Chuck left him on the floor, phone ringing on the ground, and a memory of staying silent while Cas was ripped from existence.
Jack tore his eyes open, gasping for air as he pulled himself out of it. He locked eyes with Dean in the mirror, and felt the shudder down his spine.
It wasn't Dean.
Dean was in the empty.
Dean was gone.
This isn't Dean.
"You sure you're okay?" Not Dean asked over his shoulder, suggesting to Jack his expressions had all been in his head.
"Yeah." He replied softly.
.
He didn't tell them.
The imposter was acting normal, and Sam was none the wiser, and with all of Jack's wisdom he didn't know what to do besides do nothing at all. He said his goodbyes and stepped out of time to think.
"You want to bring them back." Amara's voice wasn't accusing, but it wasn't necessarily approving either. "This is your idea of hands off?"
"I'm doing it."
"Interfering is what got Chuck in trouble in the first place."
"I'm not Chuck." Jack said firmly. "And I'm not leaving them there."
She looked across the bunker at the figure that couldn't see them. "What are you going to do about him?"
Jack closed his eyes. "I don't know."
"You know you won't be able to pull Dean out with that thing here."
"That thing is Dean… sort of."
"And that's the problem." Amara finished. "The soul can't exist in tandem like that. They'll consume each other as they try to merge."
"He doesn't have a soul." Jack said mournfully. "Not really."
"Close enough to cause problems."
"It's not fair anyway." Jack murmured. "To Sam…" Sam hadn't noticed yet, but Jack was counting the days. The new Dean was a bluff, a collection of memories and intent robust enough to ride out the last apocalypse to completion, but it was never meant to navigate the world any further. The seams were coming undone, and soon they would be without subtlety.
"I don't want Sam to know." Jack paused. "He shouldn't have to know how long his brother has been gone, or where.
"You're not going to be able to wait much longer."
"I'll figure it out." And he did.
Five inches.
The slightest adjustment, five inches to the left, letting a vampire and a poorly placed hook do the dirty work for him.

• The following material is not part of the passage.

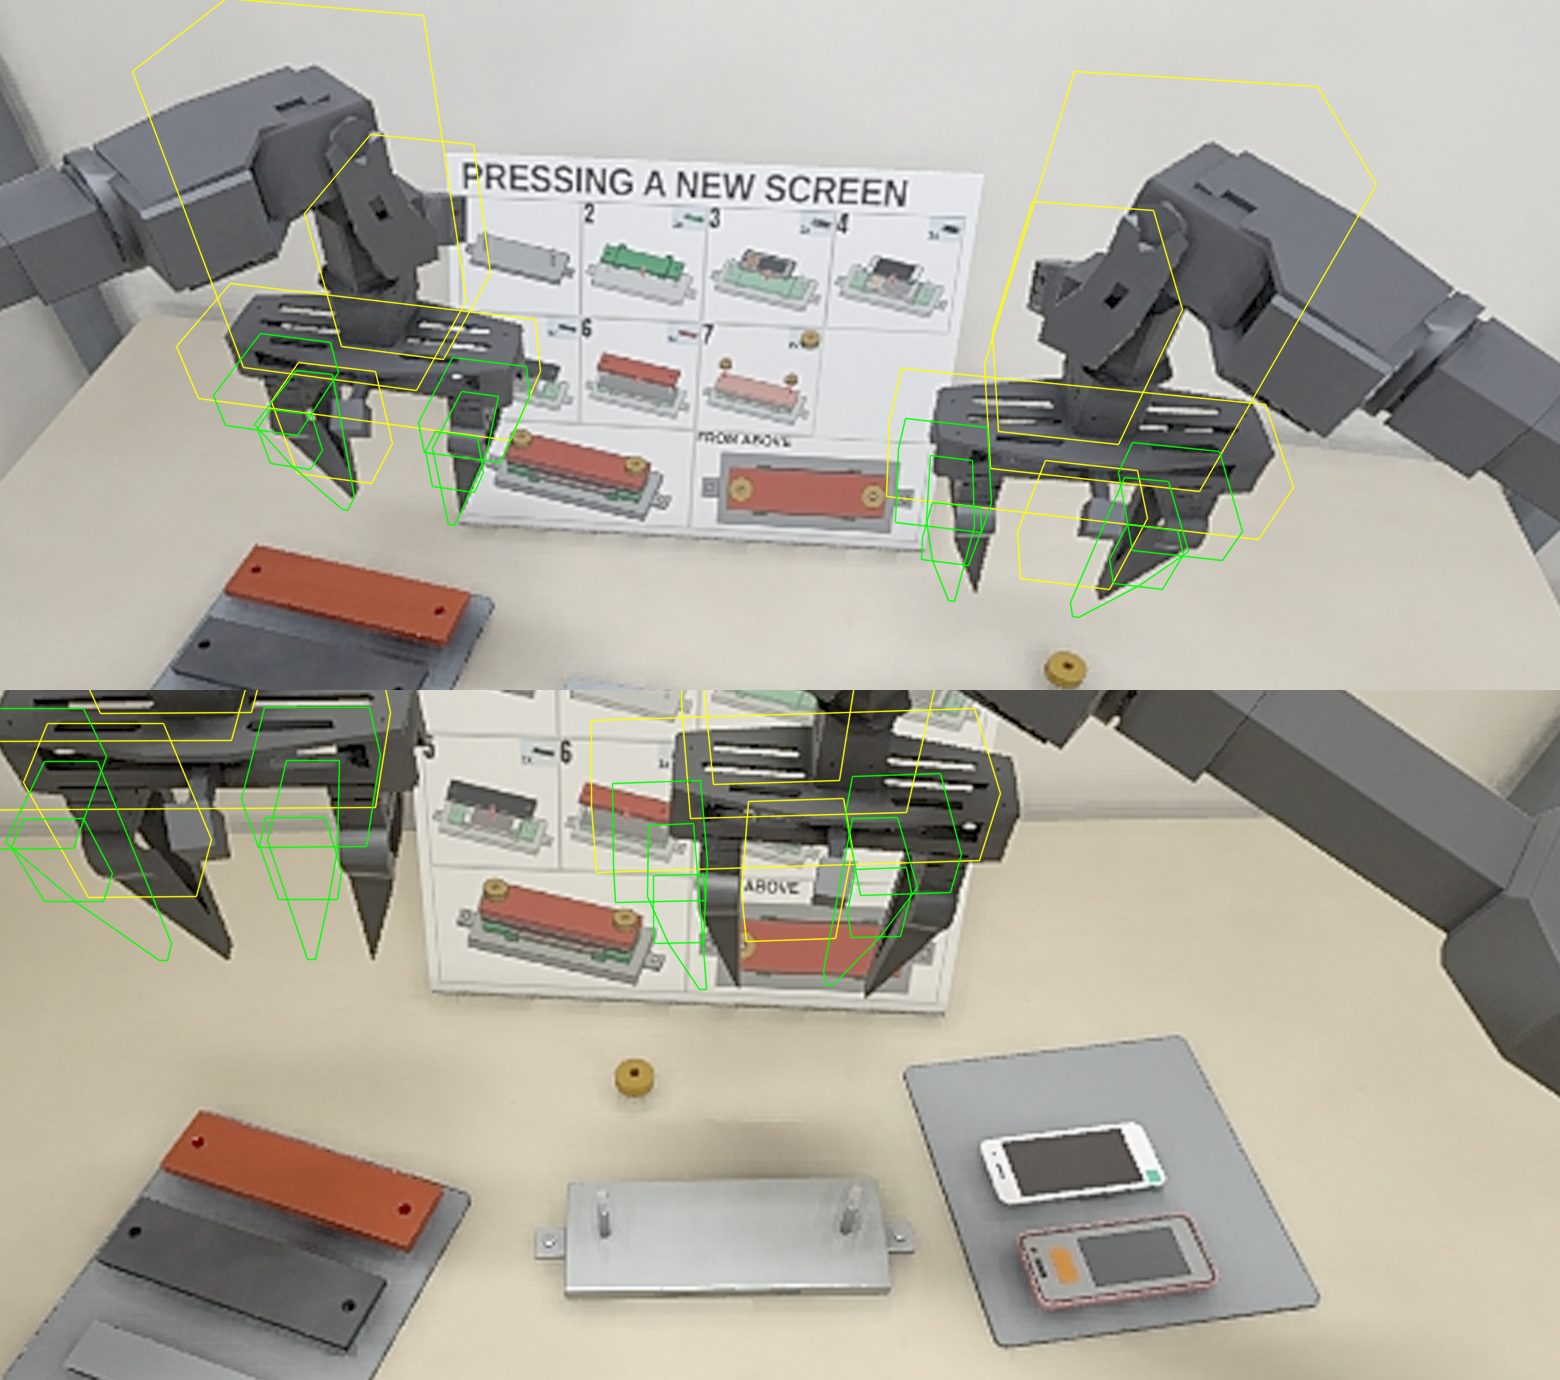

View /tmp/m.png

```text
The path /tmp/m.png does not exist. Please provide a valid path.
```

Jack kept his eyes on every corner of earth, heaven, hell, and purgatory to try to hide from tearful goodbyes from a whisper of his father. He blocked out Sam's despaired prayers, begging him to help.
I am helping. I can rescue him now.
Jack finally used the last spark of an imposter Dean's almost-soul to rip a hole into the nothingness beyond reality. He liked to think that this Dean had been Dean enough that he'd have willingly sacrificed himself for a chance to rescue his family from the Entity.
It was enough to steel himself for the task ahead.
With the presence of God and the audacity of a Winchester, he stepped through, and he wouldn't be leaving without his fathers.